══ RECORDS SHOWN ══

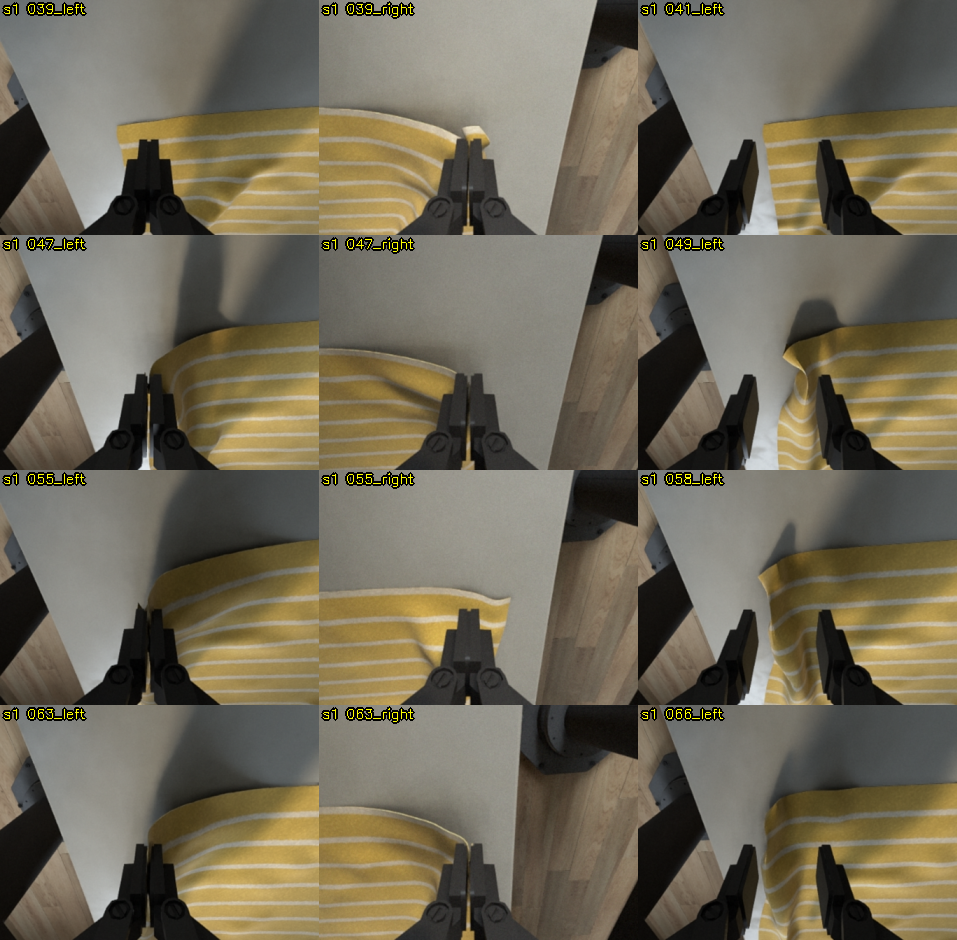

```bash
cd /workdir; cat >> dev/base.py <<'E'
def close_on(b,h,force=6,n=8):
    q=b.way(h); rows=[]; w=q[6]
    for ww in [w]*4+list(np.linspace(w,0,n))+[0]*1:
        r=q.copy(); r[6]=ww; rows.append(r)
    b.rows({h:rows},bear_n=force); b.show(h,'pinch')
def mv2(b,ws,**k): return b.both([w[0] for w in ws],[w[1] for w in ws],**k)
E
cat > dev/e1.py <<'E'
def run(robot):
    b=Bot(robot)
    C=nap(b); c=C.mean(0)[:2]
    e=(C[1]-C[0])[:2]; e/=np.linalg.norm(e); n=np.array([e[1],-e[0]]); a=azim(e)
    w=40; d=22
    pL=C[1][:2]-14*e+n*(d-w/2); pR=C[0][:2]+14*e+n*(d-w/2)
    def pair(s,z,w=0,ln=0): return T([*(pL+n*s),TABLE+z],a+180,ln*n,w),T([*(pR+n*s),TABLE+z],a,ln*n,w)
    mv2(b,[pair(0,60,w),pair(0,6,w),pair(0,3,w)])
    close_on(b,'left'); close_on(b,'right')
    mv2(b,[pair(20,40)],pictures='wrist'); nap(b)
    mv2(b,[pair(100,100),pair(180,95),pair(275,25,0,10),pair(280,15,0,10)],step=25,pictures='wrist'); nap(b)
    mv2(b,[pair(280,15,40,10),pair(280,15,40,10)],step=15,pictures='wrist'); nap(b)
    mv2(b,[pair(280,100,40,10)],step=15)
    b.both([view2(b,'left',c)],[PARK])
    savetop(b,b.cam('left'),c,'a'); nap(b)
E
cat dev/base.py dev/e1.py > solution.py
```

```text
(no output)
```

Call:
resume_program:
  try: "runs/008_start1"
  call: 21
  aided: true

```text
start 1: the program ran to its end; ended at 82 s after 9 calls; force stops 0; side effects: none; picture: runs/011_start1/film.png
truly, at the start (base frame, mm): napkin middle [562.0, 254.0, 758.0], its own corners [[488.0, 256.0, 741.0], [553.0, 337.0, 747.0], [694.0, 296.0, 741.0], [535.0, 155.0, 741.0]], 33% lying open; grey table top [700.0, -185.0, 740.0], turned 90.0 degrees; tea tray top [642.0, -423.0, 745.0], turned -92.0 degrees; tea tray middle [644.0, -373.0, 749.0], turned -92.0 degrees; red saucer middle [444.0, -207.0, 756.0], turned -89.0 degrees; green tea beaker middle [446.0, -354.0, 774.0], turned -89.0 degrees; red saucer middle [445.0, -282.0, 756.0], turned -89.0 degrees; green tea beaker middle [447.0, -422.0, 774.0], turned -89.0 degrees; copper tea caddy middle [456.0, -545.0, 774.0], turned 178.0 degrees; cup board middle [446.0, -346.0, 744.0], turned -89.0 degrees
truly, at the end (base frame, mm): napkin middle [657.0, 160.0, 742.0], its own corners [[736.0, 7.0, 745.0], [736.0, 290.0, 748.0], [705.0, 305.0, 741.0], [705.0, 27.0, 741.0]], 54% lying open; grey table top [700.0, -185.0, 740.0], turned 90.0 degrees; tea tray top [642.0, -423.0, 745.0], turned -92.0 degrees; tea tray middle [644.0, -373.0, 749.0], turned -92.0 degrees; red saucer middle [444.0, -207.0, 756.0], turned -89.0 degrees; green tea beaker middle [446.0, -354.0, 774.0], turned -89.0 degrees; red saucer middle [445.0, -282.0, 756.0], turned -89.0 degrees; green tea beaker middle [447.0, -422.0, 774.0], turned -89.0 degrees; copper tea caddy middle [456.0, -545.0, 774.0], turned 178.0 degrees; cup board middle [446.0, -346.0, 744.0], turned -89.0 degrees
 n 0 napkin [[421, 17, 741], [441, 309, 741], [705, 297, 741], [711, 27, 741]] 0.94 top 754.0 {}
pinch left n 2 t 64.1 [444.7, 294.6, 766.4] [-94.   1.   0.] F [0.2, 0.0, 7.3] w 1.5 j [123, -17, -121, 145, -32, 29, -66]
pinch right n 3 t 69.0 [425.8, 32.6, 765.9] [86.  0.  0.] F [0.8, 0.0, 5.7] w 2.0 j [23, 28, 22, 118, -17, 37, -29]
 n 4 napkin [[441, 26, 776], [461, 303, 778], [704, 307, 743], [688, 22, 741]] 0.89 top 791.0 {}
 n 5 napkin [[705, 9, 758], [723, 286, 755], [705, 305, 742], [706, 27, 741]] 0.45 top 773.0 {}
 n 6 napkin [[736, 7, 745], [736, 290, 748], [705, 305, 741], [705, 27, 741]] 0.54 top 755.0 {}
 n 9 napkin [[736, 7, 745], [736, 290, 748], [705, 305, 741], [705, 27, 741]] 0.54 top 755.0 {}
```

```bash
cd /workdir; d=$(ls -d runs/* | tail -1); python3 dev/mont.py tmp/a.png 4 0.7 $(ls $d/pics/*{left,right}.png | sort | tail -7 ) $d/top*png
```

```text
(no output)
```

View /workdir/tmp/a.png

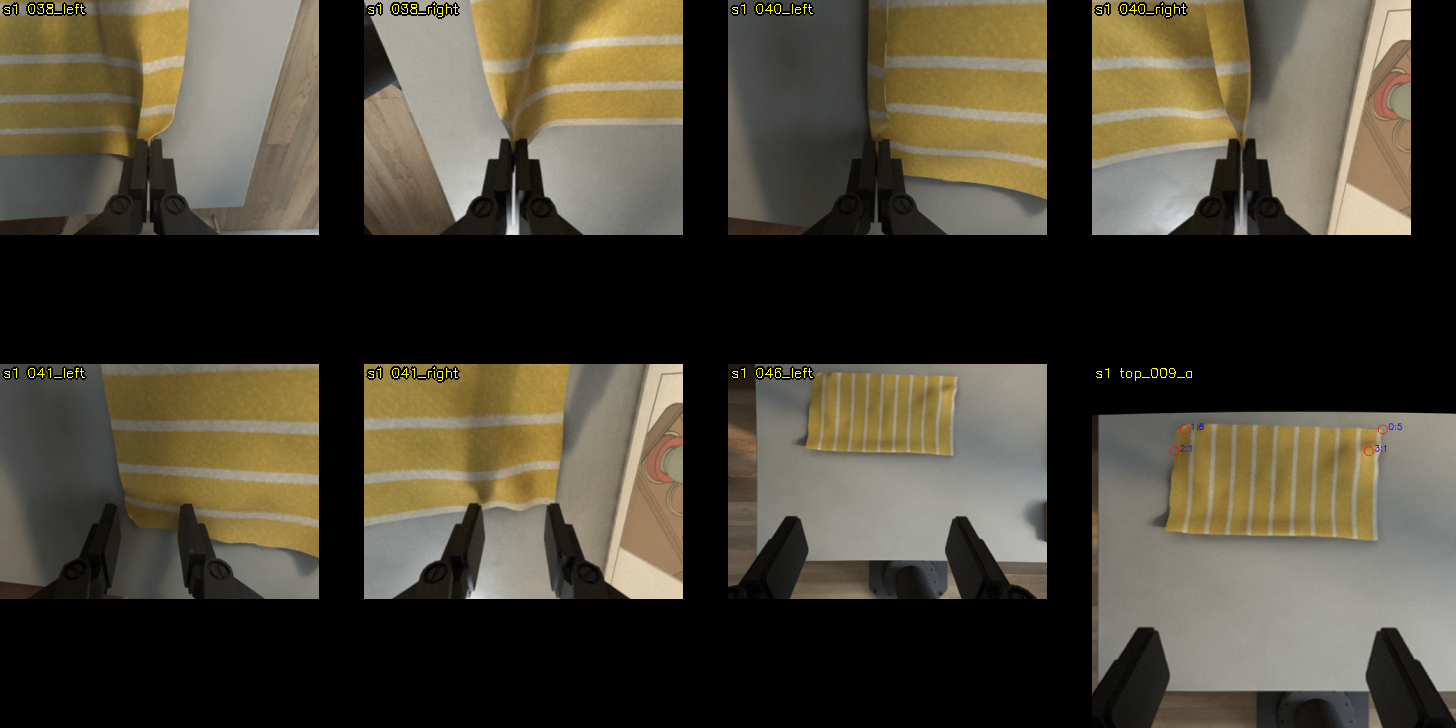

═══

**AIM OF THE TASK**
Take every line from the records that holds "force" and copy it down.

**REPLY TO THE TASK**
def close_on(b,h,force=6,n=8):
    b.rows({h:rows},bear_n=force); b.show(h,'pinch')
start 1: the program ran to its end; ended at 82 s after 9 calls; force stops 0; side effects: none; picture: runs/011_start1/film.png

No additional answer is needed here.